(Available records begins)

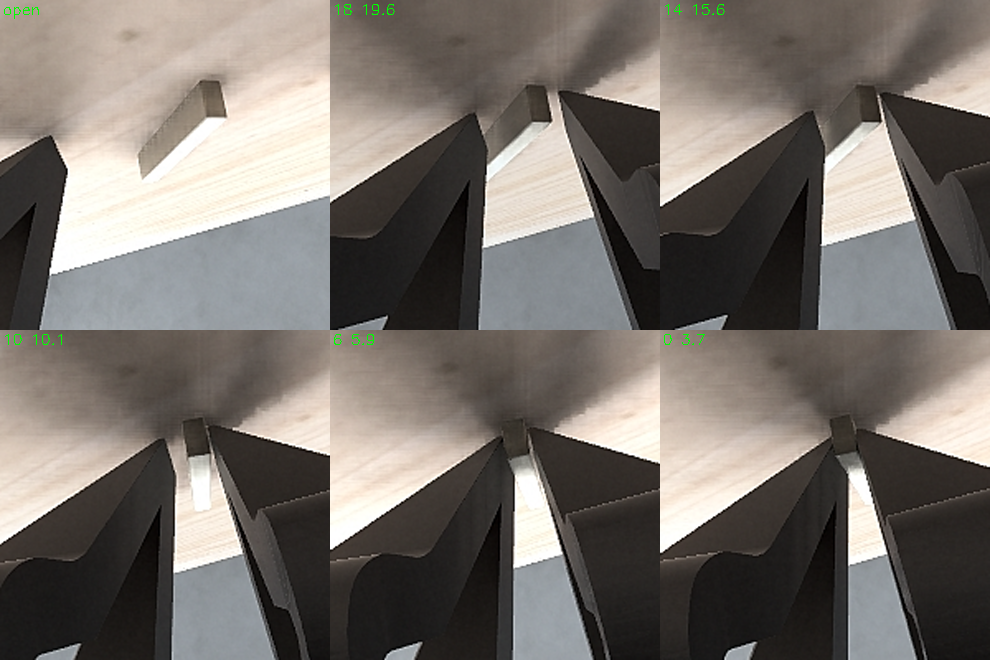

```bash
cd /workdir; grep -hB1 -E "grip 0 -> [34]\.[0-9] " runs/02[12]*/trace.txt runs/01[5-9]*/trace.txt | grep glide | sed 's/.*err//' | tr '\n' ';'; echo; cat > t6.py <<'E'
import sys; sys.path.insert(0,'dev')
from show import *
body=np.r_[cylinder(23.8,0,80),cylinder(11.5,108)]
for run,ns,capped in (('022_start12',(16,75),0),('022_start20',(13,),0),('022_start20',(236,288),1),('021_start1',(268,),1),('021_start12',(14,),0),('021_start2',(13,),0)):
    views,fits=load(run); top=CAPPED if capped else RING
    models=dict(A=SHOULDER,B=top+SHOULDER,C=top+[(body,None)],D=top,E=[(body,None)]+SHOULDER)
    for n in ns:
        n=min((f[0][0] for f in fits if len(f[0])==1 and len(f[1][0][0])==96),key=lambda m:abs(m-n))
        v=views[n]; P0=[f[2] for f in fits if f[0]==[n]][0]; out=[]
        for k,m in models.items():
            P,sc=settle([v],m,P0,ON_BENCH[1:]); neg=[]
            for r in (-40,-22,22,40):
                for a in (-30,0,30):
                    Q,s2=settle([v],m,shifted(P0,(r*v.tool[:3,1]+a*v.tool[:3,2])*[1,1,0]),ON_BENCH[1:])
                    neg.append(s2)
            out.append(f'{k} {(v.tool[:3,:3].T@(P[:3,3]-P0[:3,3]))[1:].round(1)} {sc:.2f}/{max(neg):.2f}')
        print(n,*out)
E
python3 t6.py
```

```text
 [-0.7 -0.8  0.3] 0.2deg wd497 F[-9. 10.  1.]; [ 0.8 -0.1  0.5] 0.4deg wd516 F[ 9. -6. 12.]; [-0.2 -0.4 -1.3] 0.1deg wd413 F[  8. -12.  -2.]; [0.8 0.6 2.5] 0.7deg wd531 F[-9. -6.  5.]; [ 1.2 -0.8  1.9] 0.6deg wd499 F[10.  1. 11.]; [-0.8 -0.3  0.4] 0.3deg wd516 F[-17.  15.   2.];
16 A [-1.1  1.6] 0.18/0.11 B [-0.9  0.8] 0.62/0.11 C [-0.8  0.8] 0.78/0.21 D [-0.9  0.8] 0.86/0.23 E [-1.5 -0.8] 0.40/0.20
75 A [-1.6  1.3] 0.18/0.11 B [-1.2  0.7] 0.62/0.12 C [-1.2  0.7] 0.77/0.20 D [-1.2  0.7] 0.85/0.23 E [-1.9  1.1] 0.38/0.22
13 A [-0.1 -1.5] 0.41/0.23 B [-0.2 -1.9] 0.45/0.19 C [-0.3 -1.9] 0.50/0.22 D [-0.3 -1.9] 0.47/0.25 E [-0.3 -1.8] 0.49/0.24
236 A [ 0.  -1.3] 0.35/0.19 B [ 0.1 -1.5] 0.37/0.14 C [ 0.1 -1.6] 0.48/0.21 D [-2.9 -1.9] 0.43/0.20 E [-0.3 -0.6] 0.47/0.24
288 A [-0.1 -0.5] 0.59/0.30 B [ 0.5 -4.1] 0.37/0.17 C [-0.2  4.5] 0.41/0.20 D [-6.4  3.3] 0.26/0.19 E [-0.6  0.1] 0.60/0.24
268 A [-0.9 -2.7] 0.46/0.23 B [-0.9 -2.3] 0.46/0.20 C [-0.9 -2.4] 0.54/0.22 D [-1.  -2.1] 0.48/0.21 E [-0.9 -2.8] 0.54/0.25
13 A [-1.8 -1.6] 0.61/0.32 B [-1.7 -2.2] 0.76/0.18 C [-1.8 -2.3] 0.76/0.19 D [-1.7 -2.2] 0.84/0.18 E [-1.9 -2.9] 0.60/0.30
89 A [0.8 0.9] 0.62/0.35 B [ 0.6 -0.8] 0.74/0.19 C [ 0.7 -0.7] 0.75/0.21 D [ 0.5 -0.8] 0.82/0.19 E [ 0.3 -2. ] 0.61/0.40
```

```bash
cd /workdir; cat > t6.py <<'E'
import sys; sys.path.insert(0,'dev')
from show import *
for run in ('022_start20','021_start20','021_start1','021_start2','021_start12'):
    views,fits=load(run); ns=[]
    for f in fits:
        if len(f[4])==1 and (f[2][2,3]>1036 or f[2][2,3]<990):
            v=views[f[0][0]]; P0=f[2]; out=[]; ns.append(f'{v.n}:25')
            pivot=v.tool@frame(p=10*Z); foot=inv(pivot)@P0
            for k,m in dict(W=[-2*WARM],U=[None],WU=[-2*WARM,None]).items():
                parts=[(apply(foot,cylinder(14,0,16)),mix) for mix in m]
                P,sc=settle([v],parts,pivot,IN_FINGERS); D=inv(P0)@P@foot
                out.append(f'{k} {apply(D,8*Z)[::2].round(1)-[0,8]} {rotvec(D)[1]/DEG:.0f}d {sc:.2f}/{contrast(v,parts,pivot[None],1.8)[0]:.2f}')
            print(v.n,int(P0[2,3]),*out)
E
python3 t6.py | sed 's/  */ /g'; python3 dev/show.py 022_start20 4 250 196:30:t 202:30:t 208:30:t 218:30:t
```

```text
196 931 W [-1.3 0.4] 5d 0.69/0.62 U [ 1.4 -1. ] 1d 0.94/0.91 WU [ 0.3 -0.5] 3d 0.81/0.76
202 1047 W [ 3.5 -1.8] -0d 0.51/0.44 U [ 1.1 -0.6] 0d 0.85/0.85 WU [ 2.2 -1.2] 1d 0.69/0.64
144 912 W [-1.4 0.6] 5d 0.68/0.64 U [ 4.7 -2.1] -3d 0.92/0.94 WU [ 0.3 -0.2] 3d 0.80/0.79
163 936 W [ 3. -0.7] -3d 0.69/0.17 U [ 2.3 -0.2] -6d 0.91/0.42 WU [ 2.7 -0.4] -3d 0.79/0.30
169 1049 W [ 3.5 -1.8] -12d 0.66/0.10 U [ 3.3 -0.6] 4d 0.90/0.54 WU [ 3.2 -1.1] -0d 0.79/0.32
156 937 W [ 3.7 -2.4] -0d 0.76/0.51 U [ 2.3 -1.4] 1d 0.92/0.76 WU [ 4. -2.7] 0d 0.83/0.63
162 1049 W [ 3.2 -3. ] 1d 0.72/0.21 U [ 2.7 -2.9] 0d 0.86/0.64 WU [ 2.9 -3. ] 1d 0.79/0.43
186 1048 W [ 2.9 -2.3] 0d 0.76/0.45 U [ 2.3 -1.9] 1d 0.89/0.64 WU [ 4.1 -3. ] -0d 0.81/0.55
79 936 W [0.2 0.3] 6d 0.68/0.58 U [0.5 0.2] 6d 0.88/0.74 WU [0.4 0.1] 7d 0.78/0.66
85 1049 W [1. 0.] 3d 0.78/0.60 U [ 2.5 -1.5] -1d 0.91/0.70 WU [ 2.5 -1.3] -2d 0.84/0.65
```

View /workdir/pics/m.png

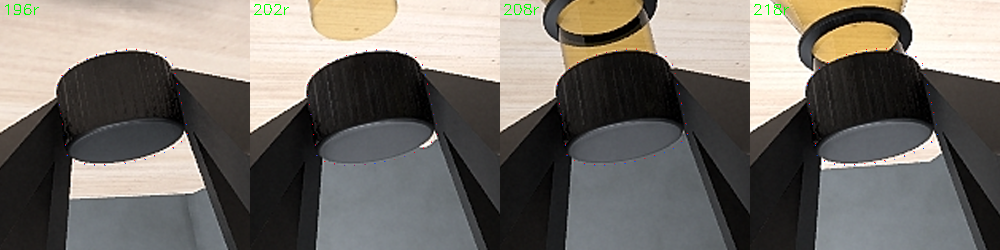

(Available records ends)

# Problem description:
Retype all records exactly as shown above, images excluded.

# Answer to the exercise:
```bash
cd /workdir; grep -hB1 -E "grip 0 -> [34]\.[0-9] " runs/02[12]*/trace.txt runs/01[5-9]*/trace.txt | grep glide | sed 's/.*err//' | tr '\n' ';'; echo; cat > t6.py <<'E'
import sys; sys.path.insert(0,'dev')
from show import *
body=np.r_[cylinder(23.8,0,80),cylinder(11.5,108)]
for run,ns,capped in (('022_start12',(16,75),0),('022_start20',(13,),0),('022_start20',(236,288),1),('021_start1',(268,),1),('021_start12',(14,),0),('021_start2',(13,),0)):
    views,fits=load(run); top=CAPPED if capped else RING
    models=dict(A=SHOULDER,B=top+SHOULDER,C=top+[(body,None)],D=top,E=[(body,None)]+SHOULDER)
    for n in ns:
        n=min((f[0][0] for f in fits if len(f[0])==1 and len(f[1][0][0])==96),key=lambda m:abs(m-n))
        v=views[n]; P0=[f[2] for f in fits if f[0]==[n]][0]; out=[]
        for k,m in models.items():
            P,sc=settle([v],m,P0,ON_BENCH[1:]); neg=[]
            for r in (-40,-22,22,40):
                for a in (-30,0,30):
                    Q,s2=settle([v],m,shifted(P0,(r*v.tool[:3,1]+a*v.tool[:3,2])*[1,1,0]),ON_BENCH[1:])
                    neg.append(s2)
            out.append(f'{k} {(v.tool[:3,:3].T@(P[:3,3]-P0[:3,3]))[1:].round(1)} {sc:.2f}/{max(neg):.2f}')
        print(n,*out)
E
python3 t6.py
```

```text
 [-0.7 -0.8  0.3] 0.2deg wd497 F[-9. 10.  1.]; [ 0.8 -0.1  0.5] 0.4deg wd516 F[ 9. -6. 12.]; [-0.2 -0.4 -1.3] 0.1deg wd413 F[  8. -12.  -2.]; [0.8 0.6 2.5] 0.7deg wd531 F[-9. -6.  5.]; [ 1.2 -0.8  1.9] 0.6deg wd499 F[10.  1. 11.]; [-0.8 -0.3  0.4] 0.3deg wd516 F[-17.  15.   2.];
16 A [-1.1  1.6] 0.18/0.11 B [-0.9  0.8] 0.62/0.11 C [-0.8  0.8] 0.78/0.21 D [-0.9  0.8] 0.86/0.23 E [-1.5 -0.8] 0.40/0.20
75 A [-1.6  1.3] 0.18/0.11 B [-1.2  0.7] 0.62/0.12 C [-1.2  0.7] 0.77/0.20 D [-1.2  0.7] 0.85/0.23 E [-1.9  1.1] 0.38/0.22
13 A [-0.1 -1.5] 0.41/0.23 B [-0.2 -1.9] 0.45/0.19 C [-0.3 -1.9] 0.50/0.22 D [-0.3 -1.9] 0.47/0.25 E [-0.3 -1.8] 0.49/0.24
236 A [ 0.  -1.3] 0.35/0.19 B [ 0.1 -1.5] 0.37/0.14 C [ 0.1 -1.6] 0.48/0.21 D [-2.9 -1.9] 0.43/0.20 E [-0.3 -0.6] 0.47/0.24
288 A [-0.1 -0.5] 0.59/0.30 B [ 0.5 -4.1] 0.37/0.17 C [-0.2  4.5] 0.41/0.20 D [-6.4  3.3] 0.26/0.19 E [-0.6  0.1] 0.60/0.24
268 A [-0.9 -2.7] 0.46/0.23 B [-0.9 -2.3] 0.46/0.20 C [-0.9 -2.4] 0.54/0.22 D [-1.  -2.1] 0.48/0.21 E [-0.9 -2.8] 0.54/0.25
13 A [-1.8 -1.6] 0.61/0.32 B [-1.7 -2.2] 0.76/0.18 C [-1.8 -2.3] 0.76/0.19 D [-1.7 -2.2] 0.84/0.18 E [-1.9 -2.9] 0.60/0.30
89 A [0.8 0.9] 0.62/0.35 B [ 0.6 -0.8] 0.74/0.19 C [ 0.7 -0.7] 0.75/0.21 D [ 0.5 -0.8] 0.82/0.19 E [ 0.3 -2. ] 0.61/0.40
```

```bash
cd /workdir; cat > t6.py <<'E'
import sys; sys.path.insert(0,'dev')
from show import *
for run in ('022_start20','021_start20','021_start1','021_start2','021_start12'):
    views,fits=load(run); ns=[]
    for f in fits:
        if len(f[4])==1 and (f[2][2,3]>1036 or f[2][2,3]<990):
            v=views[f[0][0]]; P0=f[2]; out=[]; ns.append(f'{v.n}:25')
            pivot=v.tool@frame(p=10*Z); foot=inv(pivot)@P0
            for k,m in dict(W=[-2*WARM],U=[None],WU=[-2*WARM,None]).items():
                parts=[(apply(foot,cylinder(14,0,16)),mix) for mix in m]
                P,sc=settle([v],parts,pivot,IN_FINGERS); D=inv(P0)@P@foot
                out.append(f'{k} {apply(D,8*Z)[::2].round(1)-[0,8]} {rotvec(D)[1]/DEG:.0f}d {sc:.2f}/{contrast(v,parts,pivot[None],1.8)[0]:.2f}')
            print(v.n,int(P0[2,3]),*out)
E
python3 t6.py | sed 's/  */ /g'; python3 dev/show.py 022_start20 4 250 196:30:t 202:30:t 208:30:t 218:30:t
```

```text
196 931 W [-1.3 0.4] 5d 0.69/0.62 U [ 1.4 -1. ] 1d 0.94/0.91 WU [ 0.3 -0.5] 3d 0.81/0.76
202 1047 W [ 3.5 -1.8] -0d 0.51/0.44 U [ 1.1 -0.6] 0d 0.85/0.85 WU [ 2.2 -1.2] 1d 0.69/0.64
144 912 W [-1.4 0.6] 5d 0.68/0.64 U [ 4.7 -2.1] -3d 0.92/0.94 WU [ 0.3 -0.2] 3d 0.80/0.79
163 936 W [ 3. -0.7] -3d 0.69/0.17 U [ 2.3 -0.2] -6d 0.91/0.42 WU [ 2.7 -0.4] -3d 0.79/0.30
169 1049 W [ 3.5 -1.8] -12d 0.66/0.10 U [ 3.3 -0.6] 4d 0.90/0.54 WU [ 3.2 -1.1] -0d 0.79/0.32
156 937 W [ 3.7 -2.4] -0d 0.76/0.51 U [ 2.3 -1.4] 1d 0.92/0.76 WU [ 4. -2.7] 0d 0.83/0.63
162 1049 W [ 3.2 -3. ] 1d 0.72/0.21 U [ 2.7 -2.9] 0d 0.86/0.64 WU [ 2.9 -3. ] 1d 0.79/0.43
186 1048 W [ 2.9 -2.3] 0d 0.76/0.45 U [ 2.3 -1.9] 1d 0.89/0.64 WU [ 4.1 -3. ] -0d 0.81/0.55
79 936 W [0.2 0.3] 6d 0.68/0.58 U [0.5 0.2] 6d 0.88/0.74 WU [0.4 0.1] 7d 0.78/0.66
85 1049 W [1. 0.] 3d 0.78/0.60 U [ 2.5 -1.5] -1d 0.91/0.70 WU [ 2.5 -1.3] -2d 0.84/0.65
```

View /workdir/pics/m.png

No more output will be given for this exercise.